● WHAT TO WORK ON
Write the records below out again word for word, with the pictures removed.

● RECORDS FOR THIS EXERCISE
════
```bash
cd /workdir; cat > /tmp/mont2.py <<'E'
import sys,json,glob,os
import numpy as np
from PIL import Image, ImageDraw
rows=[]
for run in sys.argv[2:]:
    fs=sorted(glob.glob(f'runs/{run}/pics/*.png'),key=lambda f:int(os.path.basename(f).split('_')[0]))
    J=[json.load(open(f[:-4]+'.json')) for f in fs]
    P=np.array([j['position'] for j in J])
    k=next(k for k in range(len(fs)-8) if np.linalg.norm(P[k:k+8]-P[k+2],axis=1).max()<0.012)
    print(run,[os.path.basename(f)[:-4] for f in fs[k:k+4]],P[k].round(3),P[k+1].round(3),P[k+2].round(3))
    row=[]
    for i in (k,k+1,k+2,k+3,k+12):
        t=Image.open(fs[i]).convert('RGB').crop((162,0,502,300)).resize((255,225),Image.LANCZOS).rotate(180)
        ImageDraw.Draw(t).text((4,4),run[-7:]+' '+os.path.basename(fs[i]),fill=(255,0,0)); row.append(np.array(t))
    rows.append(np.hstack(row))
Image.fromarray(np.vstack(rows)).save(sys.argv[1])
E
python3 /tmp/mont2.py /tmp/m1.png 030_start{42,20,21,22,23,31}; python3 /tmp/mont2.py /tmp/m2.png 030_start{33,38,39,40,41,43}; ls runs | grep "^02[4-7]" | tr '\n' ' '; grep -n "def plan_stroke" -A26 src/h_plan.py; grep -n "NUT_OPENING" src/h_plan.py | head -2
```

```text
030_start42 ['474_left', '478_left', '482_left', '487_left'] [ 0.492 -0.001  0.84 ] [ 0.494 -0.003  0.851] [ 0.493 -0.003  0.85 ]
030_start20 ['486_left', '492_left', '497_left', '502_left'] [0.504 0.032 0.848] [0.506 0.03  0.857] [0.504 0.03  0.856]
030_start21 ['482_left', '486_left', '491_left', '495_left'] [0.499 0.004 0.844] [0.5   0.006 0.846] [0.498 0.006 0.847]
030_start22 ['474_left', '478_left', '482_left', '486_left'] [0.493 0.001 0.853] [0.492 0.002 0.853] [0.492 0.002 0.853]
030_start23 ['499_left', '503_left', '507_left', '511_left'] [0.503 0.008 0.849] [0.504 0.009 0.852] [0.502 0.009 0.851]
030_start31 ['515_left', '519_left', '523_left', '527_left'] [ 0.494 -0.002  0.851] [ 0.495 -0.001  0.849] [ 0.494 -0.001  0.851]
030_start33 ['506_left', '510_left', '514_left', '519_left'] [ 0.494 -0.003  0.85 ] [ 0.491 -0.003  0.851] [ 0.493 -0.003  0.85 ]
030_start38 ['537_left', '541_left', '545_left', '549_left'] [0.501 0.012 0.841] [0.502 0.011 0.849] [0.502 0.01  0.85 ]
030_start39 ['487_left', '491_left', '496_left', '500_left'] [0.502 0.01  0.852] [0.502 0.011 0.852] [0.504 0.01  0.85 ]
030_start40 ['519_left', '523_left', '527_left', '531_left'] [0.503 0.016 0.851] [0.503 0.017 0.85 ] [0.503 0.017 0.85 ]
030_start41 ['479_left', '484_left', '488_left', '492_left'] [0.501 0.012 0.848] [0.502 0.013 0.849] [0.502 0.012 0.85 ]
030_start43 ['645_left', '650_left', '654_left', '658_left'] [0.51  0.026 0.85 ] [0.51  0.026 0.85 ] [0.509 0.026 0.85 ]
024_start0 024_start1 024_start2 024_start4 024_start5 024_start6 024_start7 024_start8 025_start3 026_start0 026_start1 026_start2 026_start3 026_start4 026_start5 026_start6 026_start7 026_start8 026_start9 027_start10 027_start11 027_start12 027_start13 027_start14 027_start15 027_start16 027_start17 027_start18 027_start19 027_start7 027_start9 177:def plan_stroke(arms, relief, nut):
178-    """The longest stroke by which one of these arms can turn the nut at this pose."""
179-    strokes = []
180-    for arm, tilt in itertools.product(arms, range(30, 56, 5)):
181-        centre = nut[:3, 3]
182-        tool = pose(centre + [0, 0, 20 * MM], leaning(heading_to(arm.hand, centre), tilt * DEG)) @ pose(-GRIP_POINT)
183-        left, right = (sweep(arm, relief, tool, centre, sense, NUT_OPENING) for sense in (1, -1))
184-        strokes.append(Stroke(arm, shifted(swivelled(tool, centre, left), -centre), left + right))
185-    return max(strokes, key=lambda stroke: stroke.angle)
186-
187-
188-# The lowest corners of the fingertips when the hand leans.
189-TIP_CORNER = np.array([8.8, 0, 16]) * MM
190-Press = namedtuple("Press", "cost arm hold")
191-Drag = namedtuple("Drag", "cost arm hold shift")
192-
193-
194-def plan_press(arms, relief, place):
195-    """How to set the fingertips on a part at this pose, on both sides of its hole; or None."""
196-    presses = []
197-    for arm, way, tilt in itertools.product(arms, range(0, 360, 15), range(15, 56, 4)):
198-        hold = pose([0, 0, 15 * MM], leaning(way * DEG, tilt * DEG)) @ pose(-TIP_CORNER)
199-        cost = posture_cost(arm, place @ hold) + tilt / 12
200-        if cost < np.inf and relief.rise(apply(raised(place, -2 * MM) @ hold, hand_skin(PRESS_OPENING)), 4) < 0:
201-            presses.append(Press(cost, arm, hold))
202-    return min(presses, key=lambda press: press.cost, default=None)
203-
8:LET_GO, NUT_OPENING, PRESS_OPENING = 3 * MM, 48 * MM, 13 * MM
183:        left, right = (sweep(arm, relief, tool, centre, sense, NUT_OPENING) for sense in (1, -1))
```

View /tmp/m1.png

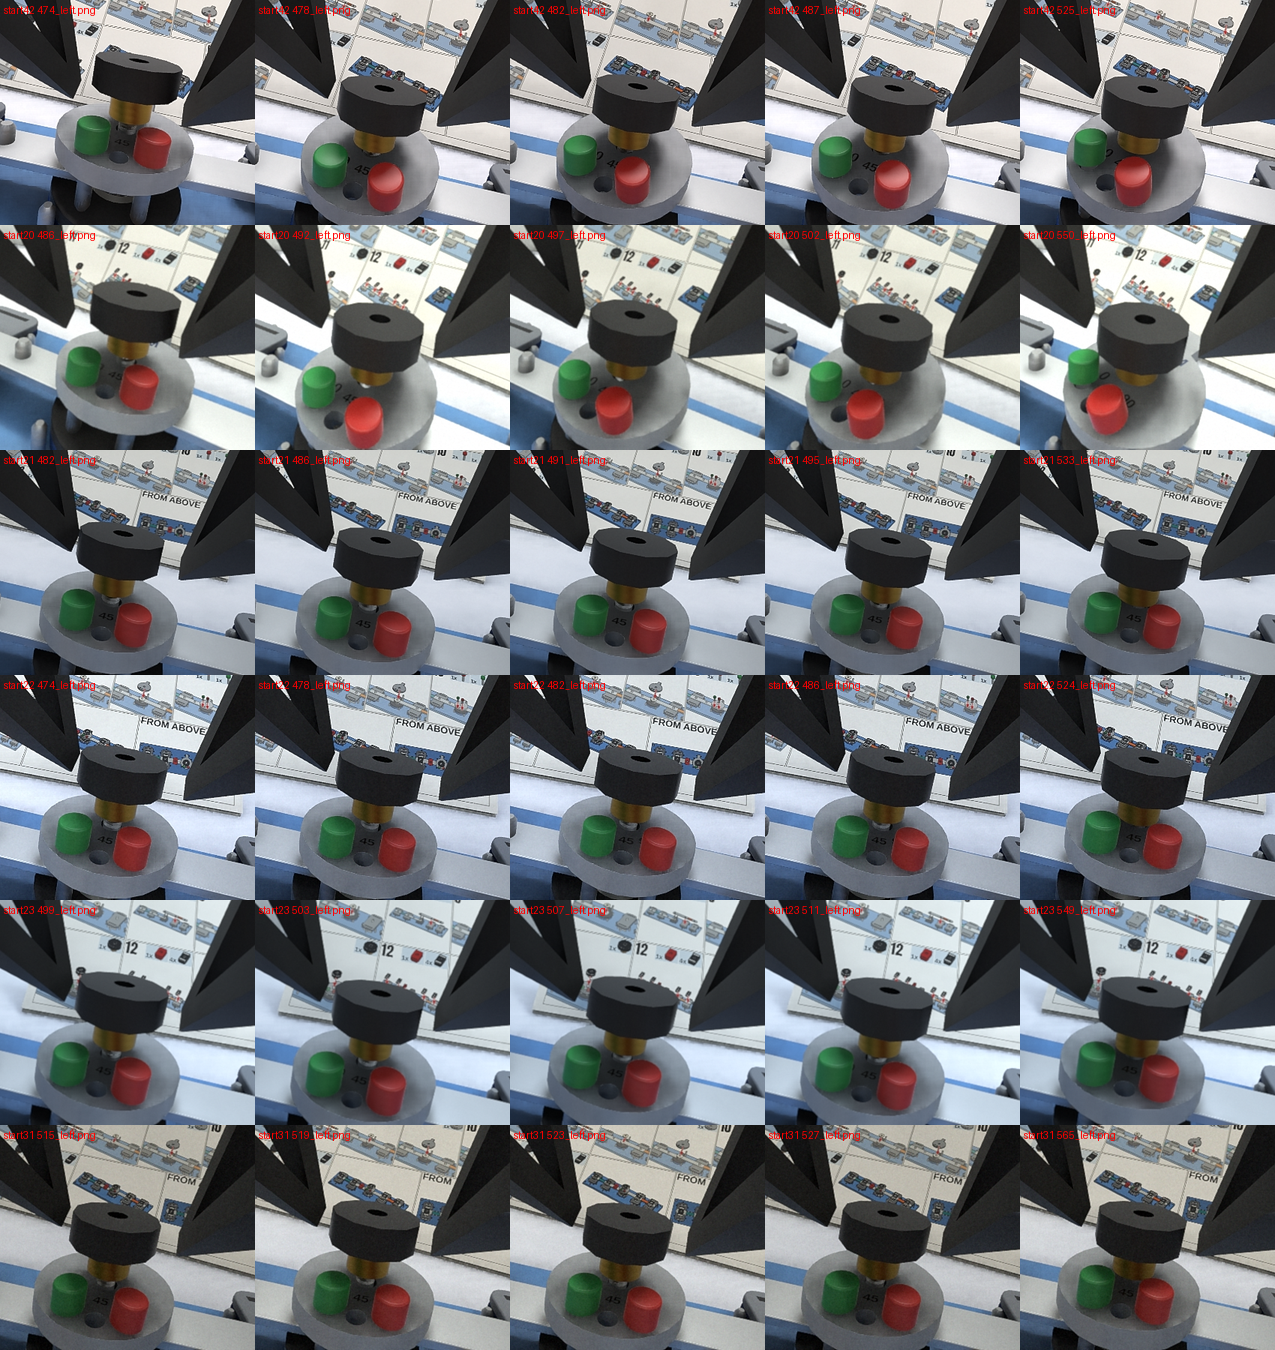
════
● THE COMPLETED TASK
```bash
cd /workdir; cat > /tmp/mont2.py <<'E'
import sys,json,glob,os
import numpy as np
from PIL import Image, ImageDraw
rows=[]
for run in sys.argv[2:]:
    fs=sorted(glob.glob(f'runs/{run}/pics/*.png'),key=lambda f:int(os.path.basename(f).split('_')[0]))
    J=[json.load(open(f[:-4]+'.json')) for f in fs]
    P=np.array([j['position'] for j in J])
    k=next(k for k in range(len(fs)-8) if np.linalg.norm(P[k:k+8]-P[k+2],axis=1).max()<0.012)
    print(run,[os.path.basename(f)[:-4] for f in fs[k:k+4]],P[k].round(3),P[k+1].round(3),P[k+2].round(3))
    row=[]
    for i in (k,k+1,k+2,k+3,k+12):
        t=Image.open(fs[i]).convert('RGB').crop((162,0,502,300)).resize((255,225),Image.LANCZOS).rotate(180)
        ImageDraw.Draw(t).text((4,4),run[-7:]+' '+os.path.basename(fs[i]),fill=(255,0,0)); row.append(np.array(t))
    rows.append(np.hstack(row))
Image.fromarray(np.vstack(rows)).save(sys.argv[1])
E
python3 /tmp/mont2.py /tmp/m1.png 030_start{42,20,21,22,23,31}; python3 /tmp/mont2.py /tmp/m2.png 030_start{33,38,39,40,41,43}; ls runs | grep "^02[4-7]" | tr '\n' ' '; grep -n "def plan_stroke" -A26 src/h_plan.py; grep -n "NUT_OPENING" src/h_plan.py | head -2
```

```text
030_start42 ['474_left', '478_left', '482_left', '487_left'] [ 0.492 -0.001  0.84 ] [ 0.494 -0.003  0.851] [ 0.493 -0.003  0.85 ]
030_start20 ['486_left', '492_left', '497_left', '502_left'] [0.504 0.032 0.848] [0.506 0.03  0.857] [0.504 0.03  0.856]
030_start21 ['482_left', '486_left', '491_left', '495_left'] [0.499 0.004 0.844] [0.5   0.006 0.846] [0.498 0.006 0.847]
030_start22 ['474_left', '478_left', '482_left', '486_left'] [0.493 0.001 0.853] [0.492 0.002 0.853] [0.492 0.002 0.853]
030_start23 ['499_left', '503_left', '507_left', '511_left'] [0.503 0.008 0.849] [0.504 0.009 0.852] [0.502 0.009 0.851]
030_start31 ['515_left', '519_left', '523_left', '527_left'] [ 0.494 -0.002  0.851] [ 0.495 -0.001  0.849] [ 0.494 -0.001  0.851]
030_start33 ['506_left', '510_left', '514_left', '519_left'] [ 0.494 -0.003  0.85 ] [ 0.491 -0.003  0.851] [ 0.493 -0.003  0.85 ]
030_start38 ['537_left', '541_left', '545_left', '549_left'] [0.501 0.012 0.841] [0.502 0.011 0.849] [0.502 0.01  0.85 ]
030_start39 ['487_left', '491_left', '496_left', '500_left'] [0.502 0.01  0.852] [0.502 0.011 0.852] [0.504 0.01  0.85 ]
030_start40 ['519_left', '523_left', '527_left', '531_left'] [0.503 0.016 0.851] [0.503 0.017 0.85 ] [0.503 0.017 0.85 ]
030_start41 ['479_left', '484_left', '488_left', '492_left'] [0.501 0.012 0.848] [0.502 0.013 0.849] [0.502 0.012 0.85 ]
030_start43 ['645_left', '650_left', '654_left', '658_left'] [0.51  0.026 0.85 ] [0.51  0.026 0.85 ] [0.509 0.026 0.85 ]
024_start0 024_start1 024_start2 024_start4 024_start5 024_start6 024_start7 024_start8 025_start3 026_start0 026_start1 026_start2 026_start3 026_start4 026_start5 026_start6 026_start7 026_start8 026_start9 027_start10 027_start11 027_start12 027_start13 027_start14 027_start15 027_start16 027_start17 027_start18 027_start19 027_start7 027_start9 177:def plan_stroke(arms, relief, nut):
178-    """The longest stroke by which one of these arms can turn the nut at this pose."""
179-    strokes = []
180-    for arm, tilt in itertools.product(arms, range(30, 56, 5)):
181-        centre = nut[:3, 3]
182-        tool = pose(centre + [0, 0, 20 * MM], leaning(heading_to(arm.hand, centre), tilt * DEG)) @ pose(-GRIP_POINT)
183-        left, right = (sweep(arm, relief, tool, centre, sense, NUT_OPENING) for sense in (1, -1))
184-        strokes.append(Stroke(arm, shifted(swivelled(tool, centre, left), -centre), left + right))
185-    return max(strokes, key=lambda stroke: stroke.angle)
186-
187-
188-# The lowest corners of the fingertips when the hand leans.
189-TIP_CORNER = np.array([8.8, 0, 16]) * MM
190-Press = namedtuple("Press", "cost arm hold")
191-Drag = namedtuple("Drag", "cost arm hold shift")
192-
193-
194-def plan_press(arms, relief, place):
195-    """How to set the fingertips on a part at this pose, on both sides of its hole; or None."""
196-    presses = []
197-    for arm, way, tilt in itertools.product(arms, range(0, 360, 15), range(15, 56, 4)):
198-        hold = pose([0, 0, 15 * MM], leaning(way * DEG, tilt * DEG)) @ pose(-TIP_CORNER)
199-        cost = posture_cost(arm, place @ hold) + tilt / 12
200-        if cost < np.inf and relief.rise(apply(raised(place, -2 * MM) @ hold, hand_skin(PRESS_OPENING)), 4) < 0:
201-            presses.append(Press(cost, arm, hold))
202-    return min(presses, key=lambda press: press.cost, default=None)
203-
8:LET_GO, NUT_OPENING, PRESS_OPENING = 3 * MM, 48 * MM, 13 * MM
183:        left, right = (sweep(arm, relief, tool, centre, sense, NUT_OPENING) for sense in (1, -1))
```

View /tmp/m1.png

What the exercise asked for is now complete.